TQ: Sara inserted a story that is loosely based on her experience coming to terms with her sexuality, where we had a gym class where you have to change in the locker room. That was traumatizing when we started Grade 7. You're having to figure out how to change without taking your clothes off, so we tried to insert some of that humour like those cringey first moments. The shyness and awkwardness of seeing girls half undressed, coming to terms with their sexuality and being fearful that maybe someone would mistake you casually looking over at them as prying or checking them out. We inserted some of those kinds of stories into the book and adapted them to be a little softer.
There is just such a beautiful moment in this story among many, but this one's really graphic. Because you find your stepdad's guitar and start to play and all of a sudden the world turns to colour and so do the illustrations. What did the discovery of music mean for you?
SQ: That moment where we went from being listeners to performers happened truly overnight and it was like magic, it was joyful. It was like discovering that you had this superpower that you could do the thing that you loved that other people could do and now you were part of that. The way that Tillie Walden, the cartoonist who drew the book, captured it using this infusion of colour into the story. It really did feel like our life just suddenly got bigger and made more sense. I felt like I had purpose.

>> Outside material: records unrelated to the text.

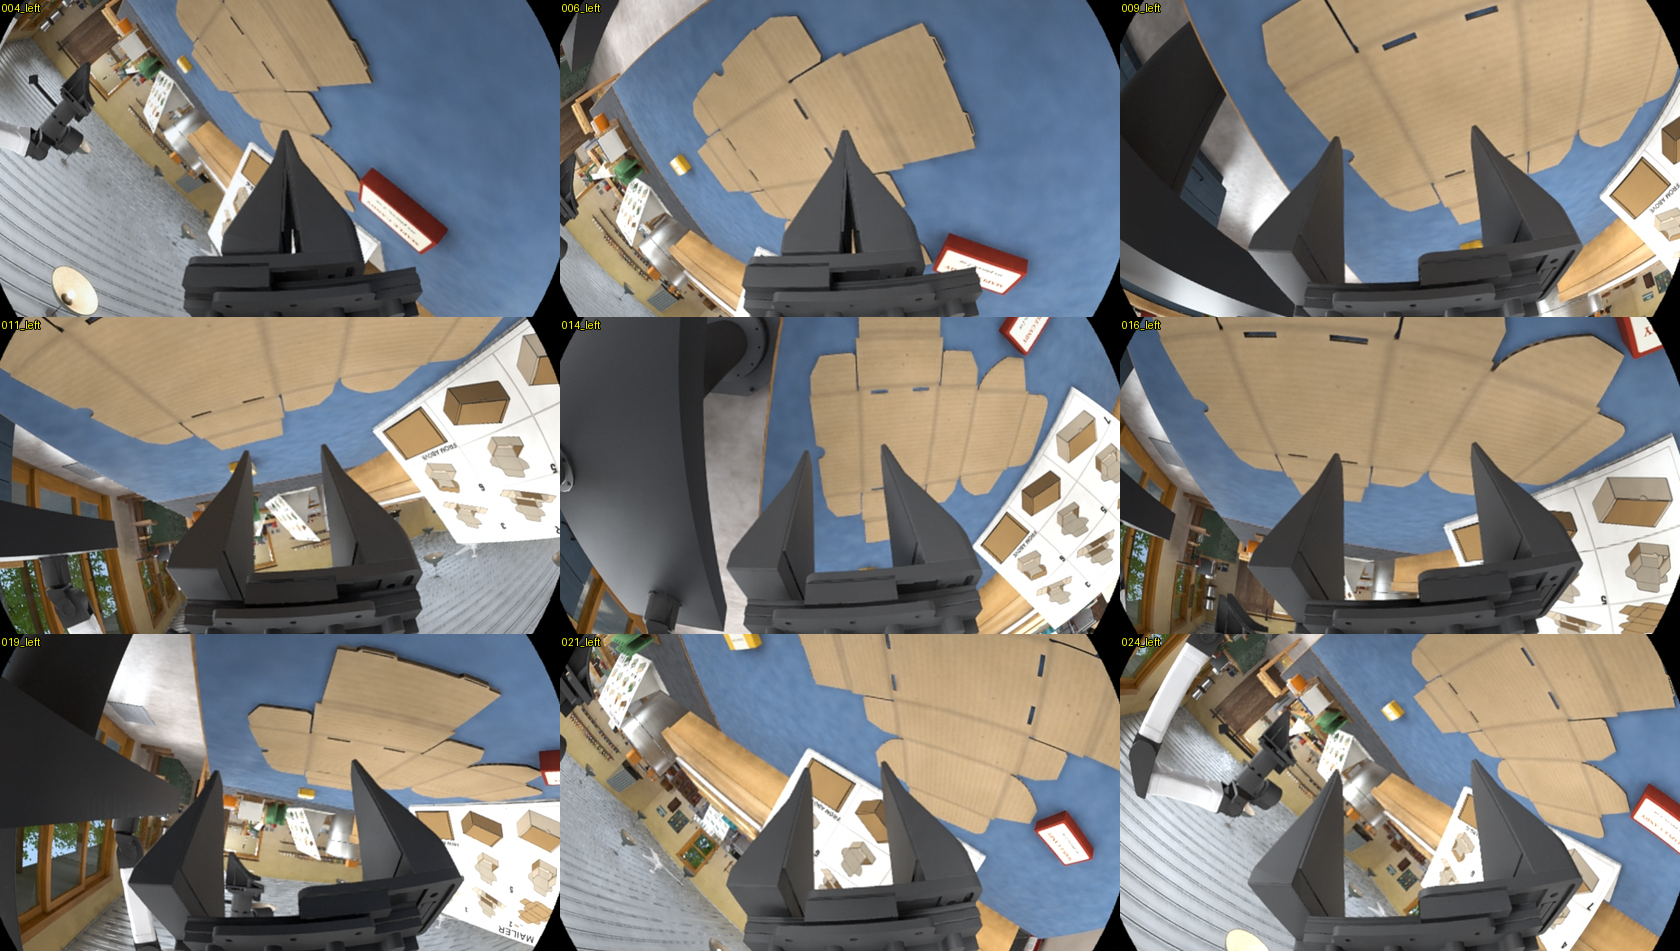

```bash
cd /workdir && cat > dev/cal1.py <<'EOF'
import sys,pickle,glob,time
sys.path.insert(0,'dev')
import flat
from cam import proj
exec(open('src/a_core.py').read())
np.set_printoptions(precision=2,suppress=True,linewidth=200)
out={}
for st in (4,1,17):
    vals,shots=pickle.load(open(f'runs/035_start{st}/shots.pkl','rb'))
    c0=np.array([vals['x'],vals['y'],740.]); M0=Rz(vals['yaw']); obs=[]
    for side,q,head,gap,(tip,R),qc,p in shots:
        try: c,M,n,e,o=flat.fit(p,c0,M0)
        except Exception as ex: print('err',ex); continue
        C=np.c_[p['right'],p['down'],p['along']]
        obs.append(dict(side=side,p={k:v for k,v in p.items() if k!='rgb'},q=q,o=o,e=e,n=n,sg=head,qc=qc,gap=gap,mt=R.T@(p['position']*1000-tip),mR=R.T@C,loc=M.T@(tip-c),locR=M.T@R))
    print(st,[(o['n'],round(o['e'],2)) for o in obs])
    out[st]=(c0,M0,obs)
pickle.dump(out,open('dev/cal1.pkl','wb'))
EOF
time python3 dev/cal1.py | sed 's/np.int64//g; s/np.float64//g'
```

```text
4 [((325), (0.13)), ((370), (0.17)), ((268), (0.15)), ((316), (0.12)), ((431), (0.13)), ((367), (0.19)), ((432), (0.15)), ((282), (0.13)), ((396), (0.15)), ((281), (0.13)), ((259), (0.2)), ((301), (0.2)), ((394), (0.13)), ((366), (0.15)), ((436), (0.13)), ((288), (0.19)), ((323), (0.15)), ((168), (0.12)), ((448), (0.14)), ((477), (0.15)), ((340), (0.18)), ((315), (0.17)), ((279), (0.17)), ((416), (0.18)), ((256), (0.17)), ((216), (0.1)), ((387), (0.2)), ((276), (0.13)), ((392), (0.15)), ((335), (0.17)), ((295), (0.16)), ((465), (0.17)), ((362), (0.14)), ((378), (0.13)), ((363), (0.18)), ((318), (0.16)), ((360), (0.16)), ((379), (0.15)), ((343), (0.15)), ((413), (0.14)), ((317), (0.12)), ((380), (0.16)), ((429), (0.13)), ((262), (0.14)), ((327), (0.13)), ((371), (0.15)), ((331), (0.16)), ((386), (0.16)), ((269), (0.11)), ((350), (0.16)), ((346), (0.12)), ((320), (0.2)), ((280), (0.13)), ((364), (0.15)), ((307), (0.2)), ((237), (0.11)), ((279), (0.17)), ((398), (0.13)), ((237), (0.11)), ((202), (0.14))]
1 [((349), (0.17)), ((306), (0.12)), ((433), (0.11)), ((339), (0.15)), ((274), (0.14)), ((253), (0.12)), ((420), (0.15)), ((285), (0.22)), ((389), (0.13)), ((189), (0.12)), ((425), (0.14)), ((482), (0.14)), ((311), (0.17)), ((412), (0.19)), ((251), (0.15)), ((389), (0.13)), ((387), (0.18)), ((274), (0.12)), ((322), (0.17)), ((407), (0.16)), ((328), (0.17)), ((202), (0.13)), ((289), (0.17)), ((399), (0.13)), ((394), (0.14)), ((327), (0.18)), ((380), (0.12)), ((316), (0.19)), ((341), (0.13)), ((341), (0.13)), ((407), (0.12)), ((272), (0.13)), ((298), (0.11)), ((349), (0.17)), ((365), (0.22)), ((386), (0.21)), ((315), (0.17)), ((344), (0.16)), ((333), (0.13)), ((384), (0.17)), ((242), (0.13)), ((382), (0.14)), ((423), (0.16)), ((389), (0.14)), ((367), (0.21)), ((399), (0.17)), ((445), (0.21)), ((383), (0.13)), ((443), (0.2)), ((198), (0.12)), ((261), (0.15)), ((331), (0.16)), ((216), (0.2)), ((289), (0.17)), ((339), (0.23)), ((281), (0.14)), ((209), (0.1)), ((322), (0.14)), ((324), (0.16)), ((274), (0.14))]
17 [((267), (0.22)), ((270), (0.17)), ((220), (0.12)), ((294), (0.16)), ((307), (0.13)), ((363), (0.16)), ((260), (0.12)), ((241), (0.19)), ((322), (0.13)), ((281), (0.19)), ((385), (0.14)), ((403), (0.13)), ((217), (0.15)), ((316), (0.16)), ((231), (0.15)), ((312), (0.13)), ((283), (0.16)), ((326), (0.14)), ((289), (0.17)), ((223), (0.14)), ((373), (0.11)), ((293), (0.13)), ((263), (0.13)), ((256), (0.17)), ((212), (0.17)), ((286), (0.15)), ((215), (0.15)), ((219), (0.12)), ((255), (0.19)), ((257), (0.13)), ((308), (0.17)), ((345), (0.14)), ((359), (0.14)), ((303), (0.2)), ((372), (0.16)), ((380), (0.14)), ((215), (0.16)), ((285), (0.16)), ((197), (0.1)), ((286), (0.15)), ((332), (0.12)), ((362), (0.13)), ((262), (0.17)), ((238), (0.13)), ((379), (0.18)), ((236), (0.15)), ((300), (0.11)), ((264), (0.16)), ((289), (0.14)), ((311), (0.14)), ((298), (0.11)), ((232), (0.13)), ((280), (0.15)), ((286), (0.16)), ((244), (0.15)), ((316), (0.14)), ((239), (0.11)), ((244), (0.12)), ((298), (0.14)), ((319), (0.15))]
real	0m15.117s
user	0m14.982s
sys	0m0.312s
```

In some ways, music was the anecdote to all of those feelings of voicelessness and invisibility. - Sara Quin
I think you arrive into adolescence and you realize, "Oh, everything isn't going to just be about me," and I think there's this almost lashing out that happens to sort of find your voice or to feel heard. In some ways, music was the anecdote to all of those feelings of voicelessness and invisibility. It was a way of us making ourselves realized in a way that felt comfortable. It wasn't me having to stand up and say, this is how I feel everyone. It was me saying, "I have a new song!", and then here's all my feelings and if you're listening really hard you'll probably know what I'm trying to say. It just felt like a superpower.
This interview has been edited for length and clarity.